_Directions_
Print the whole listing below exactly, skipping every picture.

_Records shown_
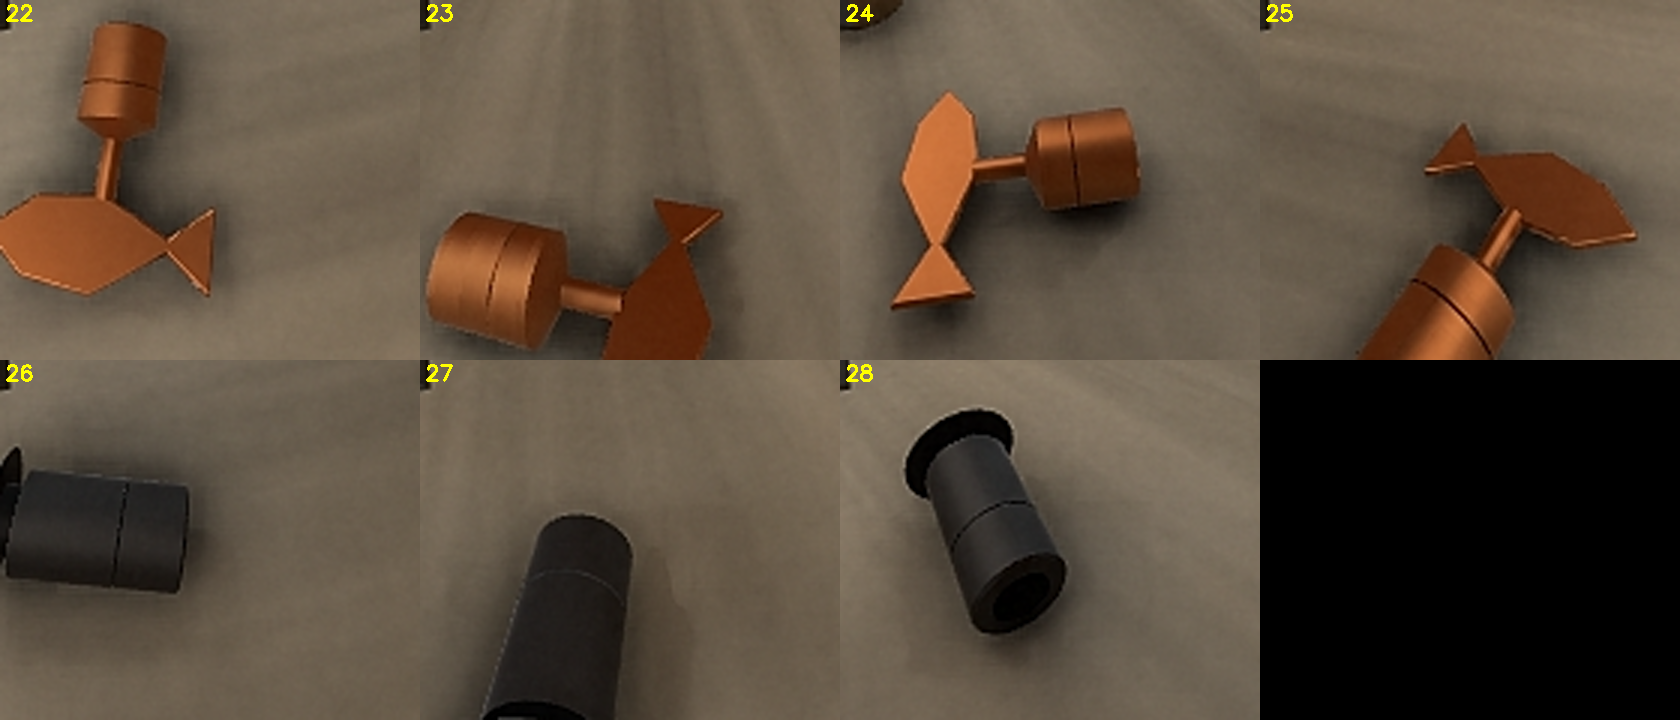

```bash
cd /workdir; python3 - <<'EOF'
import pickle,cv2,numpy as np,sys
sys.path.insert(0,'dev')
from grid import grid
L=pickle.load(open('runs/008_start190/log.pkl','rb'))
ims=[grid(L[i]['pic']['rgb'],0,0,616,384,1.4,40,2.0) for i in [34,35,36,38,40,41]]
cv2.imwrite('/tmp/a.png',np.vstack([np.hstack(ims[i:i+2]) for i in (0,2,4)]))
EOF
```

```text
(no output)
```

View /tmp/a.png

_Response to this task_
```bash
cd /workdir; python3 - <<'EOF'
import pickle,cv2,numpy as np,sys
sys.path.insert(0,'dev')
from grid import grid
L=pickle.load(open('runs/008_start190/log.pkl','rb'))
ims=[grid(L[i]['pic']['rgb'],0,0,616,384,1.4,40,2.0) for i in [34,35,36,38,40,41]]
cv2.imwrite('/tmp/a.png',np.vstack([np.hstack(ims[i:i+2]) for i in (0,2,4)]))
EOF
```

```text
(no output)
```

View /tmp/a.png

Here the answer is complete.